B. Temperature; these m.o. tolerate
temperatures of 25 - 40 C, but the optimum is
37 C.
C. CO2; these m.o. Require 10% CO2 for their
growth which is provided by candle jar.
D. Isovitalex (1%) added to the culture media
can enhance the growth of the m.o.

Cultural characteristics:
On broth medium; the medium does not
become turbid .
On solid media; in young cultures they have
strong iridescence or some times are
described as dew-like colonies, while in old
cultures the colonies are rough and not
glistening. Also, the growth have a bleach
–like or mousy odour. Such odours can be
smelled from the mouth of patients when
infected with H. influenzae.
Isolation of H. influenzae:
1) Bacitracin can be added to the media to
make more selective.
Satellite phenomenon (Satellitism); around
the growth of Staphylococcus aureus , the
colonies of H. influenzae will be larger. This
is because staph. provides an extra amount
of V factor which enhances the size of the
colonies .
Antigenic structure and factors of pathogenicity:
1. Capsule: composed of polyribose ribitol phosphate (PRP) the m.o. can be typed into 6
serotypes (a – f). The most important and virulent type is H. influenzae type b. Type ( a ) can
cause chronic sinusitis, and (e )and (f ) may cause post-operative infections.
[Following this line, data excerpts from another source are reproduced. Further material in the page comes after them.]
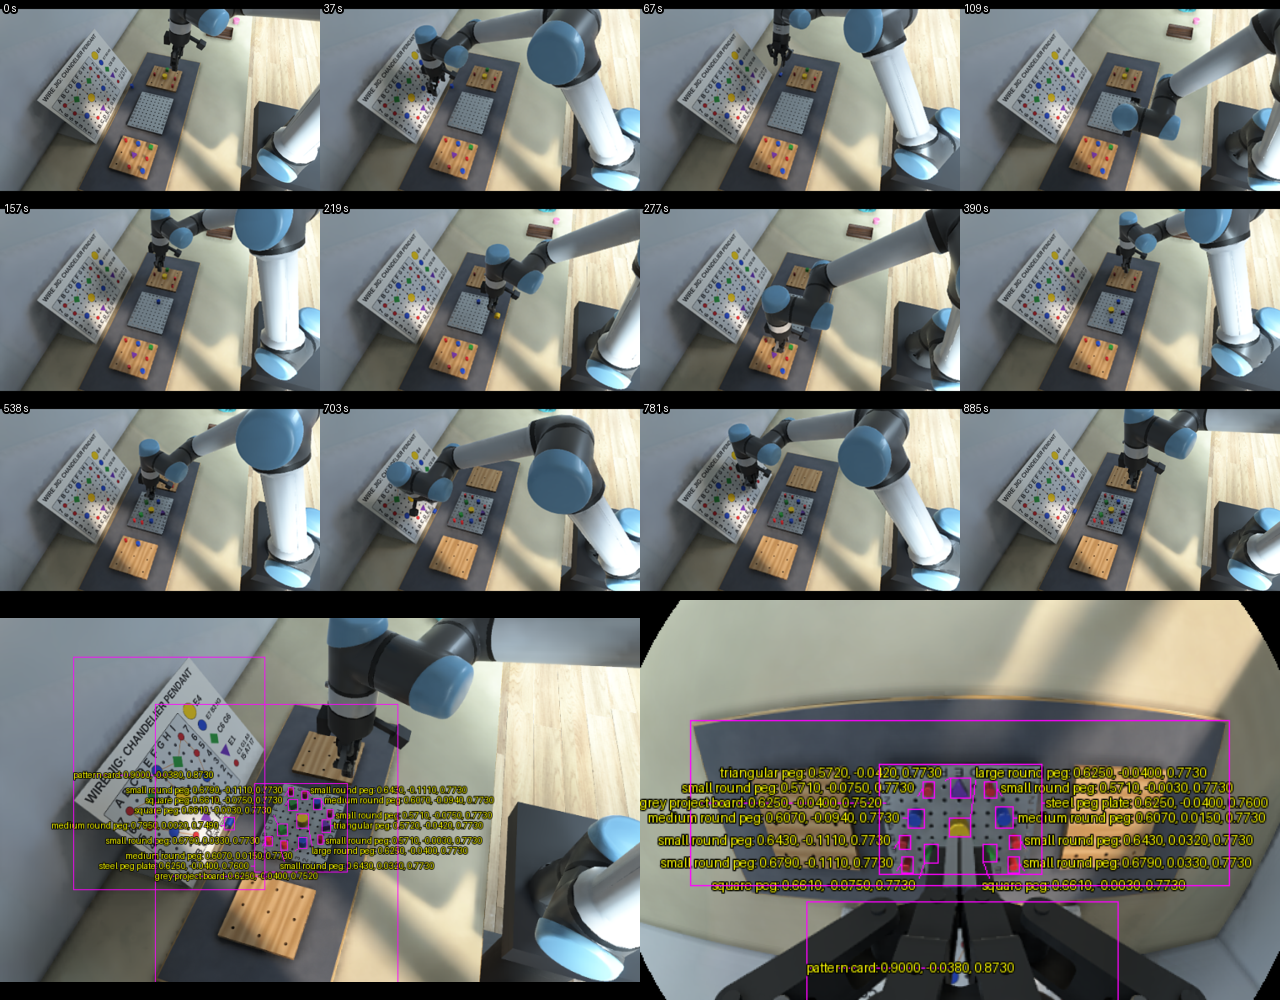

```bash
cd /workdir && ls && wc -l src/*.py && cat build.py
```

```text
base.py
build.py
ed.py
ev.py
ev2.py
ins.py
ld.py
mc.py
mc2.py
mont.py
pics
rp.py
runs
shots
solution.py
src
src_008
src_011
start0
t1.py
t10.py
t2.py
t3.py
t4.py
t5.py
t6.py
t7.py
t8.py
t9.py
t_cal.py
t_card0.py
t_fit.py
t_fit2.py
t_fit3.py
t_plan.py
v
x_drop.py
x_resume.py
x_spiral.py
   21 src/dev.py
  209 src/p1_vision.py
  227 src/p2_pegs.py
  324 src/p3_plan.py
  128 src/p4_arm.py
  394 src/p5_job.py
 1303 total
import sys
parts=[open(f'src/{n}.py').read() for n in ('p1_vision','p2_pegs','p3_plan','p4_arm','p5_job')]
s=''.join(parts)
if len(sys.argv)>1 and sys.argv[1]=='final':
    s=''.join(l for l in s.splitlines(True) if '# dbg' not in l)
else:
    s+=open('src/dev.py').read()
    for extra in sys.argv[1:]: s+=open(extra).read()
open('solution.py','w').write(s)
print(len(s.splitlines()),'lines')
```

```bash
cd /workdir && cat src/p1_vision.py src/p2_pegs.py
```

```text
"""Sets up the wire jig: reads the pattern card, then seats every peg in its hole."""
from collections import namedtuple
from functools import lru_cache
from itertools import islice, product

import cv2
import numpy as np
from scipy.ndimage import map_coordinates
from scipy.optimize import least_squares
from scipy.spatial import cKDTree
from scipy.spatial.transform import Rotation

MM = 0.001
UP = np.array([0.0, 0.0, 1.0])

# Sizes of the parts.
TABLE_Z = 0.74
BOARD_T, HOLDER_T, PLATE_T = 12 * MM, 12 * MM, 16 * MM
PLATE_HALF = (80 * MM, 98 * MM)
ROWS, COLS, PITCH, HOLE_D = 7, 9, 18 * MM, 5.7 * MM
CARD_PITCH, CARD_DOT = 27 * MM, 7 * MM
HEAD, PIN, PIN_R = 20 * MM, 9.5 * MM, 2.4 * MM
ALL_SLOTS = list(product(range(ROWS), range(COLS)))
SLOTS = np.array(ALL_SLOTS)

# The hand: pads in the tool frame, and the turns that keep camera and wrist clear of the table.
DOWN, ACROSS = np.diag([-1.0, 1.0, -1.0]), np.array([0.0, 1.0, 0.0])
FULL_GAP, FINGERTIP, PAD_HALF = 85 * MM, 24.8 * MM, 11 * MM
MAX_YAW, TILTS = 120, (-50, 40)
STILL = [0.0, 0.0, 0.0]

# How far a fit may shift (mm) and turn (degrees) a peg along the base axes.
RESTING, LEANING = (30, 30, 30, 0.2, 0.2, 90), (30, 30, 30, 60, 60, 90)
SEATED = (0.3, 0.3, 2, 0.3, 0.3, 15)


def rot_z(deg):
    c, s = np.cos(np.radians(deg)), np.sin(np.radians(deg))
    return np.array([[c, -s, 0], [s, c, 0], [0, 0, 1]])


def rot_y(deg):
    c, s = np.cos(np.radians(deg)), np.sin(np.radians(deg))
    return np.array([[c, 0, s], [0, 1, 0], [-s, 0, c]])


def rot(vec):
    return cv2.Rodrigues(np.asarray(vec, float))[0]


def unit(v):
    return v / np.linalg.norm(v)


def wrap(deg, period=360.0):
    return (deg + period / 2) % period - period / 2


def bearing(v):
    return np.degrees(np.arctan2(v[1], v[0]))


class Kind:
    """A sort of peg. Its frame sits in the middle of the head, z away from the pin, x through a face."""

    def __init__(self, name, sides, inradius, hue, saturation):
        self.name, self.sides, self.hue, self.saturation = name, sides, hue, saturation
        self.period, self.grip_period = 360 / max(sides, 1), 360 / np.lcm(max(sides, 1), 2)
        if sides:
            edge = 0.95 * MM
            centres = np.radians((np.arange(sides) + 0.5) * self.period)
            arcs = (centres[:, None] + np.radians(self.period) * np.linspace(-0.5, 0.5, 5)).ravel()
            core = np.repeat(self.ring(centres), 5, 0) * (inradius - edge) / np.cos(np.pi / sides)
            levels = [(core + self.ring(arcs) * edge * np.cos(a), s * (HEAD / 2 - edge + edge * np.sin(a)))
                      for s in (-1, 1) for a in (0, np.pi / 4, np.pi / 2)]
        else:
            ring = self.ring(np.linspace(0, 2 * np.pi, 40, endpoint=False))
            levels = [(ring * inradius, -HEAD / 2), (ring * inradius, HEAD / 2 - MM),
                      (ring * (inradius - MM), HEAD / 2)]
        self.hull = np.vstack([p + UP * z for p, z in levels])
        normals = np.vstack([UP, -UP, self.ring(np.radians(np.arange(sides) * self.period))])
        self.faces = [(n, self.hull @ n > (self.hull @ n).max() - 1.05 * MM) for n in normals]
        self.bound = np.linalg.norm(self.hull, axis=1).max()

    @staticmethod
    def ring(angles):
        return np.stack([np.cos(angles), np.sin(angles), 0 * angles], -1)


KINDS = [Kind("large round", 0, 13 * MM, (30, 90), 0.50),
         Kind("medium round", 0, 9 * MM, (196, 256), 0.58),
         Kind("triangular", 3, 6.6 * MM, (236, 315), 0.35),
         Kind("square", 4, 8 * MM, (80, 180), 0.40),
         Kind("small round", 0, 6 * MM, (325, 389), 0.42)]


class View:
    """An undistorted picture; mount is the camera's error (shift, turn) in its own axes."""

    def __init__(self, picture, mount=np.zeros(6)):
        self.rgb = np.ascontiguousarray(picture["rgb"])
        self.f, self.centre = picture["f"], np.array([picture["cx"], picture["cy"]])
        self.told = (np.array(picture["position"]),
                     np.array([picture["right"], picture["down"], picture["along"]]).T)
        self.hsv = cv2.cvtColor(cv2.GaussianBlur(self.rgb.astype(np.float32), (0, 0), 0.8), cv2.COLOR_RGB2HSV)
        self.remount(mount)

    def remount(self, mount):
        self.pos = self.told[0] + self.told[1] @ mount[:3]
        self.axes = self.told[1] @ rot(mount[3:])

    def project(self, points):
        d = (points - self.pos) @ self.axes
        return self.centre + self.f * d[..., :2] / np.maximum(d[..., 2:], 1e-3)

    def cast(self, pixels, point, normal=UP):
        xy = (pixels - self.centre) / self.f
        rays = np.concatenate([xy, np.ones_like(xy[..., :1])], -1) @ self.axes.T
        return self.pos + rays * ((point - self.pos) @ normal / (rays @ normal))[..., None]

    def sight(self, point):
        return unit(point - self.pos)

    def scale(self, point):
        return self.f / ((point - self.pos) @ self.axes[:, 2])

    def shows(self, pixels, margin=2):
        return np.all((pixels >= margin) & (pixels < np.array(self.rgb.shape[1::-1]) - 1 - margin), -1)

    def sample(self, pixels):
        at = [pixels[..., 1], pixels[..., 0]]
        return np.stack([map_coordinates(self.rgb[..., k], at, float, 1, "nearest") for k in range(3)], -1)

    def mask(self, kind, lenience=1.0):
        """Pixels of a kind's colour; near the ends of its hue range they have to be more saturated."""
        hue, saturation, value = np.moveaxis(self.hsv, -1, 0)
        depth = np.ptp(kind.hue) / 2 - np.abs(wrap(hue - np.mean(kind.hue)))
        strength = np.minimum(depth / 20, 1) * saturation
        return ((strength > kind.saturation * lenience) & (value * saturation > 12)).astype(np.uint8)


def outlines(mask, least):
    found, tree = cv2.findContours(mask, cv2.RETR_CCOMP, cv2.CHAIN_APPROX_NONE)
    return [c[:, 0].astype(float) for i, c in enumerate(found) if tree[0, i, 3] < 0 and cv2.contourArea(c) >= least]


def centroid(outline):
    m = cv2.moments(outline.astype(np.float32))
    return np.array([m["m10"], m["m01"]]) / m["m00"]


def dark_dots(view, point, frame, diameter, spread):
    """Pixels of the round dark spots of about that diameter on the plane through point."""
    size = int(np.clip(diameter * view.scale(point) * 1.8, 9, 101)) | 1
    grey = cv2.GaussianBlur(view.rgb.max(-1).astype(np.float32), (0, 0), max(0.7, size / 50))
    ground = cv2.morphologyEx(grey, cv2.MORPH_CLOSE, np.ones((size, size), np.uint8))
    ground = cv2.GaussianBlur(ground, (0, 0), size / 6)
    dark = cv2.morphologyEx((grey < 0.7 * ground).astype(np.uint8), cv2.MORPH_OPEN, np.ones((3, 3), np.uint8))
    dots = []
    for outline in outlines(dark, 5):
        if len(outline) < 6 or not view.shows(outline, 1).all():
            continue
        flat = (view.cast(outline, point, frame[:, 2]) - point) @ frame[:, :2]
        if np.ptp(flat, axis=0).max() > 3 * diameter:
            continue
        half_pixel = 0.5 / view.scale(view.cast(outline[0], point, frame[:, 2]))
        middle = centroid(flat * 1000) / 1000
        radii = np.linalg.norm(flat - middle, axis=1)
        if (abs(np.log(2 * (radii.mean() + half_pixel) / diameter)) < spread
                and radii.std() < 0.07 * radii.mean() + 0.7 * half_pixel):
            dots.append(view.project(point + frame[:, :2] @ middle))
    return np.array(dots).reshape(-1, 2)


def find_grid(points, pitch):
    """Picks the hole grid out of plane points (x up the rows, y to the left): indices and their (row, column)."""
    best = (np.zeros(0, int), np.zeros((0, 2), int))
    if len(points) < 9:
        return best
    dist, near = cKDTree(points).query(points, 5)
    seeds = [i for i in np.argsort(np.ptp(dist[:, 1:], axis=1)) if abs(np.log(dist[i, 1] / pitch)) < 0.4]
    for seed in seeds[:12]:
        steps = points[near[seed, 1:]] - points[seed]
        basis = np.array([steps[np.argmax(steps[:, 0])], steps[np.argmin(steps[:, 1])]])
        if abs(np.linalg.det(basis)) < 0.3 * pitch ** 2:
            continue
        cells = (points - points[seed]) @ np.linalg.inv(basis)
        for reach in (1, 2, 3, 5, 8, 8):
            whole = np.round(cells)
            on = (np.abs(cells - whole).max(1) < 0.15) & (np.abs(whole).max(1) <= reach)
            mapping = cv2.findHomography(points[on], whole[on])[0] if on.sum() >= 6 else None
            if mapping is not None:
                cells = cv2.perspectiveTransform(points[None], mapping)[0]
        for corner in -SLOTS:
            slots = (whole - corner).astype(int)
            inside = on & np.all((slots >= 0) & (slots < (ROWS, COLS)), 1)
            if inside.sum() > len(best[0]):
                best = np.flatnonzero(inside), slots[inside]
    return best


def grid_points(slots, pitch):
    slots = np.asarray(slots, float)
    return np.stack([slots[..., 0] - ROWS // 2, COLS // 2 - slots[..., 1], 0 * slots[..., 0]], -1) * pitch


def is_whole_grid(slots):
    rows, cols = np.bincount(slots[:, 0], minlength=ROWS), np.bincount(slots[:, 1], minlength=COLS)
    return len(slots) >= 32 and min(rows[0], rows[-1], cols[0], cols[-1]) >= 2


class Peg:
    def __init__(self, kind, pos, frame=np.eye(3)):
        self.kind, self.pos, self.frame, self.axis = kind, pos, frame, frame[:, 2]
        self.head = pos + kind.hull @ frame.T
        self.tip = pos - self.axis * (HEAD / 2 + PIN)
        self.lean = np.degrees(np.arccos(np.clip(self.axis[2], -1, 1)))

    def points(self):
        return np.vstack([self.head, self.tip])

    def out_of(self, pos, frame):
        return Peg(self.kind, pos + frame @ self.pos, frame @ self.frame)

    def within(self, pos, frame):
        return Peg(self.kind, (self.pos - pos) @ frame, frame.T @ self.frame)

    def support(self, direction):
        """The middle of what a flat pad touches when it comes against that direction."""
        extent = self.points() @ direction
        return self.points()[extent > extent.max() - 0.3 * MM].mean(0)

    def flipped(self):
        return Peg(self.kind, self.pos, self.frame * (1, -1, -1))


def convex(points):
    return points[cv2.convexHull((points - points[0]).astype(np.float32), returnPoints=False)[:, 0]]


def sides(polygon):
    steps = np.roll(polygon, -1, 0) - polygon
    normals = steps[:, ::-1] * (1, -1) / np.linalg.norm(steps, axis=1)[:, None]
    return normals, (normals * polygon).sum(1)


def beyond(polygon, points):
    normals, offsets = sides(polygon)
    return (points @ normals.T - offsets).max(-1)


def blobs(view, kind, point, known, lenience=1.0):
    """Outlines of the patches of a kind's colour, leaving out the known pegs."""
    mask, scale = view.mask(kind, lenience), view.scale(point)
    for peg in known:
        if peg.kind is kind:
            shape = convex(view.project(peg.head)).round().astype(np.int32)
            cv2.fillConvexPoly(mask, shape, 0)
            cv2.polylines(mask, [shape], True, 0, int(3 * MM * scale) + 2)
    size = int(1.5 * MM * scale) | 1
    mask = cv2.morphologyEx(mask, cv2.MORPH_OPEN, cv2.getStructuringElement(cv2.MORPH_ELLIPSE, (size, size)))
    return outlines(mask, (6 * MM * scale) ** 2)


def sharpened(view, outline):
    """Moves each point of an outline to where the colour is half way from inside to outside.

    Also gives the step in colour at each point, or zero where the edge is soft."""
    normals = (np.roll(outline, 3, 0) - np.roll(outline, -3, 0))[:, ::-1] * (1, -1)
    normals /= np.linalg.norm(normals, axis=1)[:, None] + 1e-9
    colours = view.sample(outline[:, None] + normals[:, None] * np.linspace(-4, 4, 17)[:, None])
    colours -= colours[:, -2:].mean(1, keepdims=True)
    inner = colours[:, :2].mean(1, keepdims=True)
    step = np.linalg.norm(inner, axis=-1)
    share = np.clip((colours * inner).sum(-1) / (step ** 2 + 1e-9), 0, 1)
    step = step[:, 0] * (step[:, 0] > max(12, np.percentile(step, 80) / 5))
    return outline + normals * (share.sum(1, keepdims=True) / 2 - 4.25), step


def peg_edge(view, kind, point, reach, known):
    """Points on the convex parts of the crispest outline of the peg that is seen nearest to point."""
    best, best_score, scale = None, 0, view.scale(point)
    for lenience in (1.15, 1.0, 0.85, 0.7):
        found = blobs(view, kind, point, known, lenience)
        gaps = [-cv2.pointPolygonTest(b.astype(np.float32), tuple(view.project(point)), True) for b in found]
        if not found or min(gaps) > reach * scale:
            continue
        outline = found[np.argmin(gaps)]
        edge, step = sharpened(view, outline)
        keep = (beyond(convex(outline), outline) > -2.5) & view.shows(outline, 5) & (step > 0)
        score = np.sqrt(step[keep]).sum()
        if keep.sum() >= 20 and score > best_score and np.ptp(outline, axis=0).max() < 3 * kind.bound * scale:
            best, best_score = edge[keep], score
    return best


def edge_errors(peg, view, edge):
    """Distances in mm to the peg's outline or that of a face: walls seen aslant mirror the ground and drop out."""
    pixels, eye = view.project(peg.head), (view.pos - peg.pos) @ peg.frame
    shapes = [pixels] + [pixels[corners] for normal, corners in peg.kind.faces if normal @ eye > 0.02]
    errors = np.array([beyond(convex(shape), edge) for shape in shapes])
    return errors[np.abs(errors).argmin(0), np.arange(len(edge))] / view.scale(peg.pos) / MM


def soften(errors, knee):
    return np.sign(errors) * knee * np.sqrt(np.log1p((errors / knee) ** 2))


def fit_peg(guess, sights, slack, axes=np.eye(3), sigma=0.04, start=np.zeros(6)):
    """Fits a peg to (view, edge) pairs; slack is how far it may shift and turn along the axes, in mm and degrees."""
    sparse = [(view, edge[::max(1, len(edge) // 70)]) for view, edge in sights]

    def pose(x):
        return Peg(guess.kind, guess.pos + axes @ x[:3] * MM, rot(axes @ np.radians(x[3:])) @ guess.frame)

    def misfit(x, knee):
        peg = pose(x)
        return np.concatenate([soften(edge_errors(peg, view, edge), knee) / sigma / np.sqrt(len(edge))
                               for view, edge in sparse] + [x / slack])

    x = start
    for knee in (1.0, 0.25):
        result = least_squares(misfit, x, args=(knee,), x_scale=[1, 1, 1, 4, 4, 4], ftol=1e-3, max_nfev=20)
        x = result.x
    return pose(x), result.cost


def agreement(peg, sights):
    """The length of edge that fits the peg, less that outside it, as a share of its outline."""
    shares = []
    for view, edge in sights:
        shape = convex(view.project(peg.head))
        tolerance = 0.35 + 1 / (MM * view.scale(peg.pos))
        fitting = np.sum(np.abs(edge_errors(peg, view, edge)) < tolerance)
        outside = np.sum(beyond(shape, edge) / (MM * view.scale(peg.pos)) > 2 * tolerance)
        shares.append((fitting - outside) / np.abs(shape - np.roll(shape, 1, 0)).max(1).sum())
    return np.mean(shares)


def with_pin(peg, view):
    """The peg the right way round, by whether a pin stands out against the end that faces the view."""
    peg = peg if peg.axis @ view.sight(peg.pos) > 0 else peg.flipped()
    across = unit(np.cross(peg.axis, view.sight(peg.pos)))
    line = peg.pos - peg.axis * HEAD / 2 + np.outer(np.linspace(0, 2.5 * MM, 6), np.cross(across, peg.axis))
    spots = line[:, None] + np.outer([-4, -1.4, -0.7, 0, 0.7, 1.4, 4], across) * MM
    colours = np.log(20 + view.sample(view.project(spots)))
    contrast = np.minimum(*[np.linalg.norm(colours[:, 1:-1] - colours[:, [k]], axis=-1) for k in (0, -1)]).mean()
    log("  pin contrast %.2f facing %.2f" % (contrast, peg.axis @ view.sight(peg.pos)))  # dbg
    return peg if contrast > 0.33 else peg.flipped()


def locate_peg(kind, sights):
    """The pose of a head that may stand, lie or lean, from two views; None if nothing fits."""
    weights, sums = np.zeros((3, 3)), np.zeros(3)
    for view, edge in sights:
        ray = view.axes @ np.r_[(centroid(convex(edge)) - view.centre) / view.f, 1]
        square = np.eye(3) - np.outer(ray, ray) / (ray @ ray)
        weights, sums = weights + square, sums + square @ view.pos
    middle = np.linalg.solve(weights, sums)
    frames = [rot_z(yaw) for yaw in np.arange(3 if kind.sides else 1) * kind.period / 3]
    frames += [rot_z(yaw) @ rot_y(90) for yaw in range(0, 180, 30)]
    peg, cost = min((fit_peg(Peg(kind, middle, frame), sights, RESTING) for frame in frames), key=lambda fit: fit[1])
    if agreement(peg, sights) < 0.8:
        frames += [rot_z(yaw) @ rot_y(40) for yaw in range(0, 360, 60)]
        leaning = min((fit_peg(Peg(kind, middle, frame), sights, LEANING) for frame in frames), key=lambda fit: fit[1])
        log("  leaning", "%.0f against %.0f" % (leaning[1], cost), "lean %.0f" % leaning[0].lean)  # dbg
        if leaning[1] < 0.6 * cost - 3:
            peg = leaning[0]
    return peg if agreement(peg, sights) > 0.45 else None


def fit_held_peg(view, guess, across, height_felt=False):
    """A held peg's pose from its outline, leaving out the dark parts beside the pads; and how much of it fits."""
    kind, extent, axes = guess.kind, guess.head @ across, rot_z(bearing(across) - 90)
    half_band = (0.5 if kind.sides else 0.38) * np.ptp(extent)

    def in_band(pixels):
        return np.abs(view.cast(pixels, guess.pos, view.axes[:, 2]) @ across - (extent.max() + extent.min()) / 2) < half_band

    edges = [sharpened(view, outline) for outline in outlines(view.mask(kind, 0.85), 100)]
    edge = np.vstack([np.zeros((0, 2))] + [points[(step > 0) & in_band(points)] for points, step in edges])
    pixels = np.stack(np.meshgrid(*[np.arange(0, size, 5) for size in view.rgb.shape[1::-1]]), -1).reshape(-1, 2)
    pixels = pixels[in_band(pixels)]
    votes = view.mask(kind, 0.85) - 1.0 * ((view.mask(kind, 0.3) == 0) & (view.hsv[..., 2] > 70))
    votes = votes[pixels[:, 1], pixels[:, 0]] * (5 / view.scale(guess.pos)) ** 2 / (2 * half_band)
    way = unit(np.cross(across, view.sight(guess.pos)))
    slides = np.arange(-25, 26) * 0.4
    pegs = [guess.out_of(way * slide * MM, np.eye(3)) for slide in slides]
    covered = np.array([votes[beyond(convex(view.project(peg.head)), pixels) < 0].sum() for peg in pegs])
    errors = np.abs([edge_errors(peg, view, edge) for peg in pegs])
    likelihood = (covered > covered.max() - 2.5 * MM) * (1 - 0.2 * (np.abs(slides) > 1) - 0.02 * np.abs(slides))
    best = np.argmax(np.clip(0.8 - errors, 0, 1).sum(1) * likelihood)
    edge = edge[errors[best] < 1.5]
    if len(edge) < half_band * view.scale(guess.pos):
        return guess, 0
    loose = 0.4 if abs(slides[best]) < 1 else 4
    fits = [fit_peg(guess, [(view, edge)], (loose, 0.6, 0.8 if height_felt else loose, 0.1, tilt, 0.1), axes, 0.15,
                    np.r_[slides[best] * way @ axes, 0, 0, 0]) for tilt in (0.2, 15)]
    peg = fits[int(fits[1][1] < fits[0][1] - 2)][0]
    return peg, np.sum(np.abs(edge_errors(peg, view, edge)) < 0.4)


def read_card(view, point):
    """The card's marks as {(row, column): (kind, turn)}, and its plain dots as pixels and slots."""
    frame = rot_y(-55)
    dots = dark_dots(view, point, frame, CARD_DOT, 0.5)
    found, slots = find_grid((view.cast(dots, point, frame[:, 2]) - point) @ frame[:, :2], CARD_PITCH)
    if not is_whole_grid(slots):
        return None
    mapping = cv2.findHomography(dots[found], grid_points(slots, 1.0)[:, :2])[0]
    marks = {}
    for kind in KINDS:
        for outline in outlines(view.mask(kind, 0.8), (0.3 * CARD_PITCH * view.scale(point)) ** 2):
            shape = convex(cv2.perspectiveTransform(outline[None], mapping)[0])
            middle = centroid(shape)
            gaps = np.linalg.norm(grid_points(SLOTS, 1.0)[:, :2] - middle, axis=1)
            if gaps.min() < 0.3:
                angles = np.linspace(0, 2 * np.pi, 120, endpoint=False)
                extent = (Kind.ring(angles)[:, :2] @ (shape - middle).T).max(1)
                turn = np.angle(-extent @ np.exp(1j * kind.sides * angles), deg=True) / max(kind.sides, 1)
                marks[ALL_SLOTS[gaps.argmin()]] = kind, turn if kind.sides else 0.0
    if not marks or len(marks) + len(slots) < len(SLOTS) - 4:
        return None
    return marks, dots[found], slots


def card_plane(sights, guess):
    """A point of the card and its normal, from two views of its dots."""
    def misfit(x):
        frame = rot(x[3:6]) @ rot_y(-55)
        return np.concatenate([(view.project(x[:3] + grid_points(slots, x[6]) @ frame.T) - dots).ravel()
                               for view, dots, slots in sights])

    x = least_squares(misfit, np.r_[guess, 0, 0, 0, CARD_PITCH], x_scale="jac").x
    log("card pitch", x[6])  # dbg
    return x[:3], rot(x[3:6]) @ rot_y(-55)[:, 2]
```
It has anti-phogocytic function in the absence of anti-capsular antibodies.
2. Somatic antigens (P and M); P constitutes much of the bacterial body, while M is a labile
surface antigen.
3. Endotoxin
Pathogenesis of H. Influenzae type b:
The non-capsulated m.o. is not pathogenic ( may be part of the normal flora of the mouth
and upper respiratory tract).
The capsulated H. influenzae type - b is virulent m.o. and can cause :
1. suppurative R.T. Infections .
2. Otitis media; it is a common cause.
3. Meningitis; most common cause in children of age 5 months to 5 years.
4. It can cause bronchitis ,pneumonitis or empyema .
5. Septic arthritis and cellulitis.
This infection could start as Upper R.T. Infection and then spread to the middle ear,
meninges or joints.

Diagnostic laboratory tests:
1. Specimens: Nasopharyngeal swabs, pus, blood, and spinal fluid.
2. Direct identification; by
a) immunofluorescent (FA),
b) Quellung reaction for capsule swelling test,
c) or commercial kits for identification of H. influenzae antigens in the CSF.
3. Culture
Immunity:
1. Infants under age 3 months may have
antibodies transmitted from the mother.
During this time the infection is rare
2.Unimmunized children by the age of 3 - 5
years have anti- PRP antibodies.
3. Immunization of children with H.
influenzae type b conjugate vaccine induces
anti- PRP antibodies.
Treatment:
Mortality rate from H. influezae meningitis
may reach up to 90%.
Many strains of this m.o. are sensitive to
ampicillin and 25% of them are beta
lactamases producer. most strains are
susceptible to chloramphenicol. So,
combined use of ampicillin and
chloramphenicol in the treatment of
meningitis is important to prevent
neurological complications and. Moreover,
cefotaxime may also give excellent results .
Subdural fluid accumulation after meningitis
requires surgical drainage.
Epidemiology, Prevention & Control:
1. Haemophilus b conjugate vaccine to children can prevent infections. Also, this vaccine
reduces the carrier rates of H. influenzae.
2. Prophylactic rifampin to exposed nonimmune children under 4 years of age is
recommended.
3. The capsulated m.o. is transmitted from person to person by respiratory route.